Gdy tylko zamieszkał z Kasią, całkowicie zapomniał o matce. Co za królowa! Zła żona i zła matka w jednej kobiecie.

Jej miła teściowa poradziła jej, aby poszła do pracy, więc obraziła się i teraz nie zostawia wnuka z babcią.

Czyż nie ma racji? Przez cały ten czas tylko jej mąż zajmuje się wsparciem finansowym, a ona siedzi na wszystkim gotowa tylko brać i czerpać z życia.

Krewna wcale nie jest zainteresowana faktem, że sam Andrzej zdecydował, że jego żona nie będzie pracować.

Mama wielokrotnie prała mózg swojemu synowi i wyjaśniła, że nie ma potrzeby tego młodzieńczego maksymalizmu.

Konieczne jest, aby jego żona także pracowała. Jeśli wcześniej Anna udzielała tylko rad, to po zakończeniu urlopu macierzyńskiego zaczęła atakować.

Przez 30 lat pracowała jako dyrektor. Sama postawiła syna na nogi. A ta siedzi w domu na kanapie i nie przejmuje się zarabianiem pieniędzy.

Chyba życia nie widziała, skoro taka mądra. Kasia zabiera Władka tylko na zajęcia rozwojowe i sekcje. To duży chłopiec, poradzi sobie sam. Anna próbowała rozmawiać z synem, ale on odpowiadał:

"Mamo, nie mieszaj się w nasze relacje. Poradzimy sobie sami!".

Wczoraj synowa powiedziała, że jadą na wakacje. Mąż wykupił wycieczkę do Egiptu. Od czego tu odpoczywać?
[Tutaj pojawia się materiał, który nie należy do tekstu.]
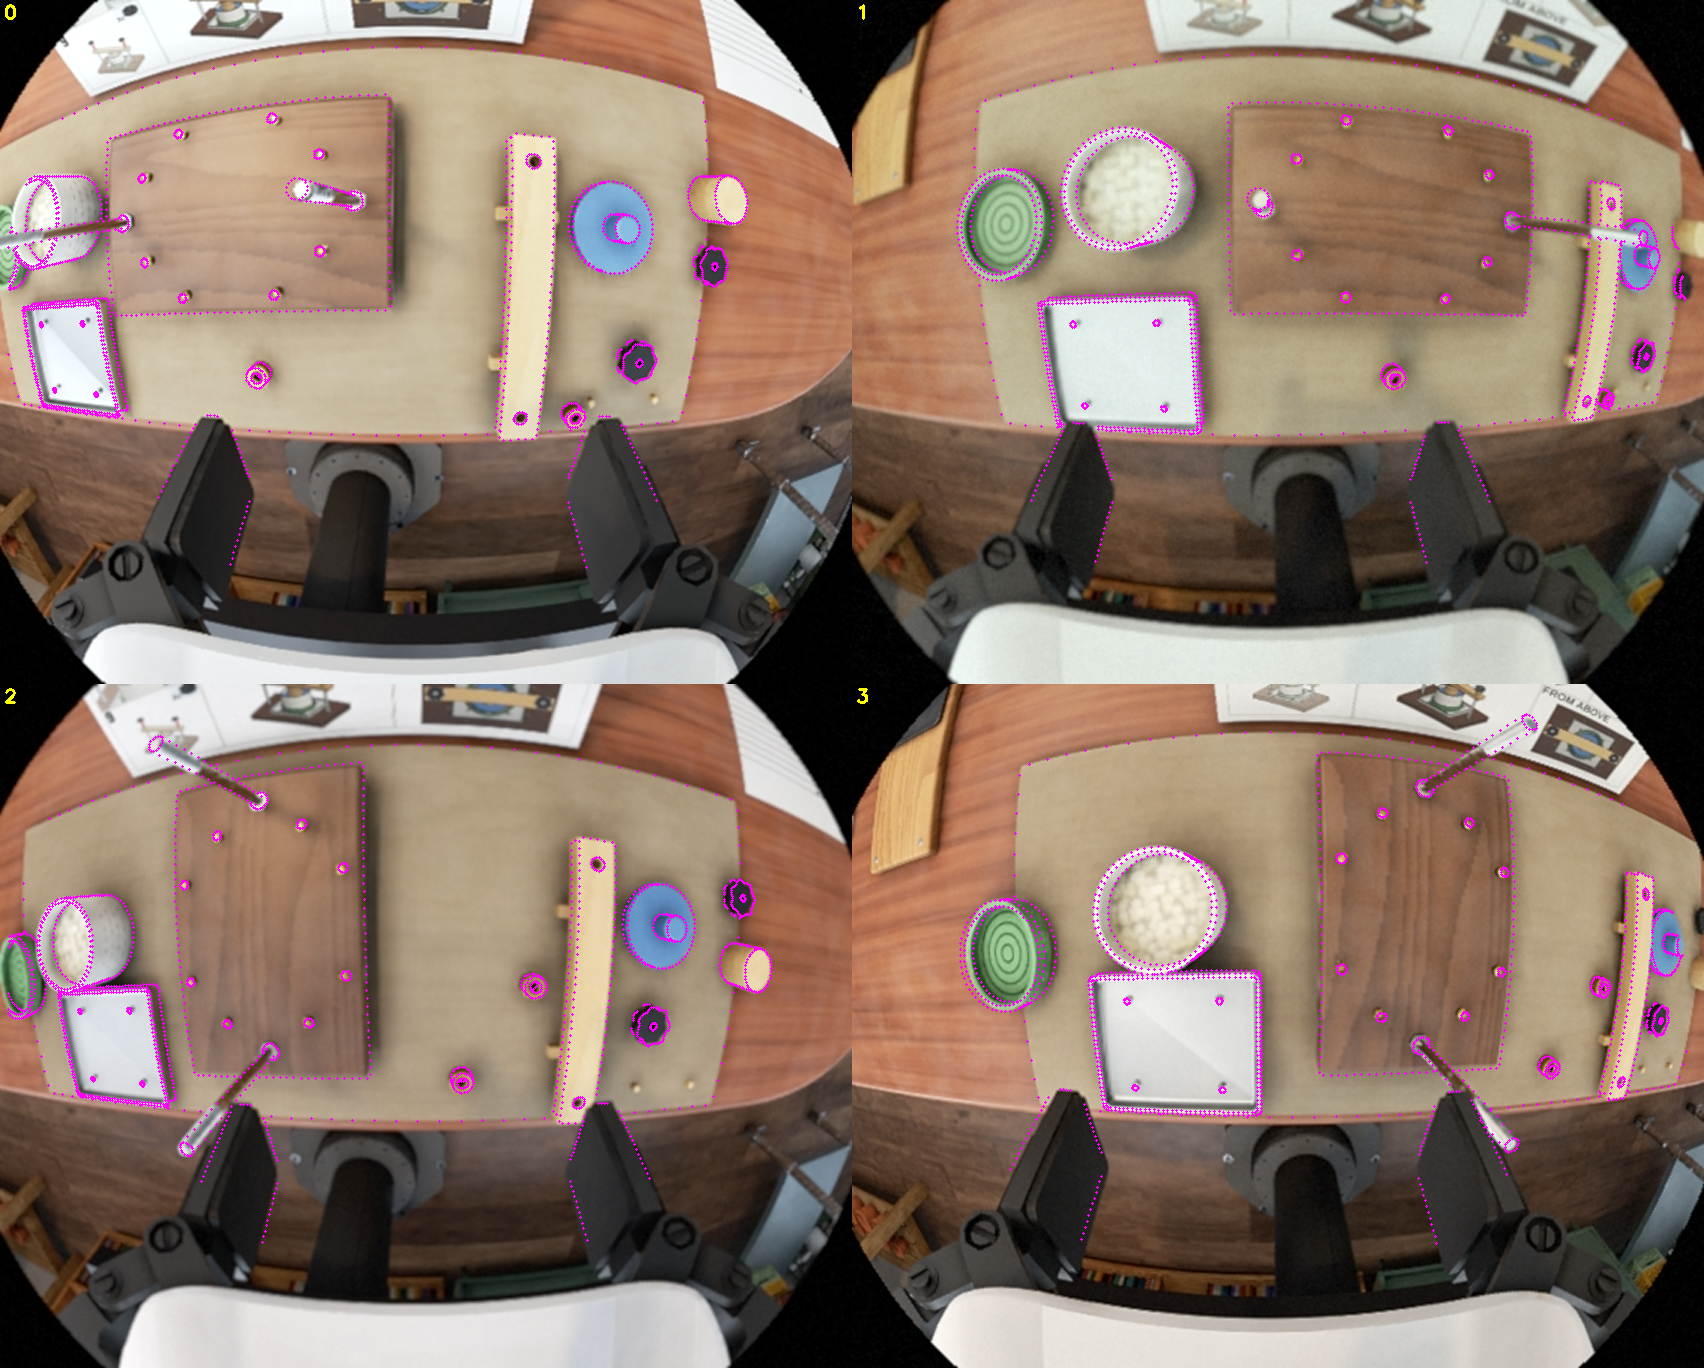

Tak, jej mąż zasługuje na wakacje — pracuje bez dni wolnych, ale Kasia nic nie robi! Żyje sobie przyjemnie, a on zabiera ją do kurortów.

Jej wnuk jest już w trzeciej klasie. Bezpiecznie jest iść do pracy i zarobić, ale Kasia jest pewna, że ma wystarczająco dużo obowiązków — wykonuje wszystkie prace domowe.

Kiedyś kobiety pracowały i zajmowały się domem. Co więcej, teraz jest mnóstwo sprzętu i wszelkiego rodzaju pomocników, więc w czym problem? Biedna Kasia nie mogła znaleźć dla siebie miejsca.

- Może twoja mama ma rację. Rozmawialiśmy na ten temat, a Władzio urósł, poradzi sobie sam. Mogłabym pójść do pracy, przydałyby się nam pieniądze — płakała, gdy jej mąż wrócił z pracy.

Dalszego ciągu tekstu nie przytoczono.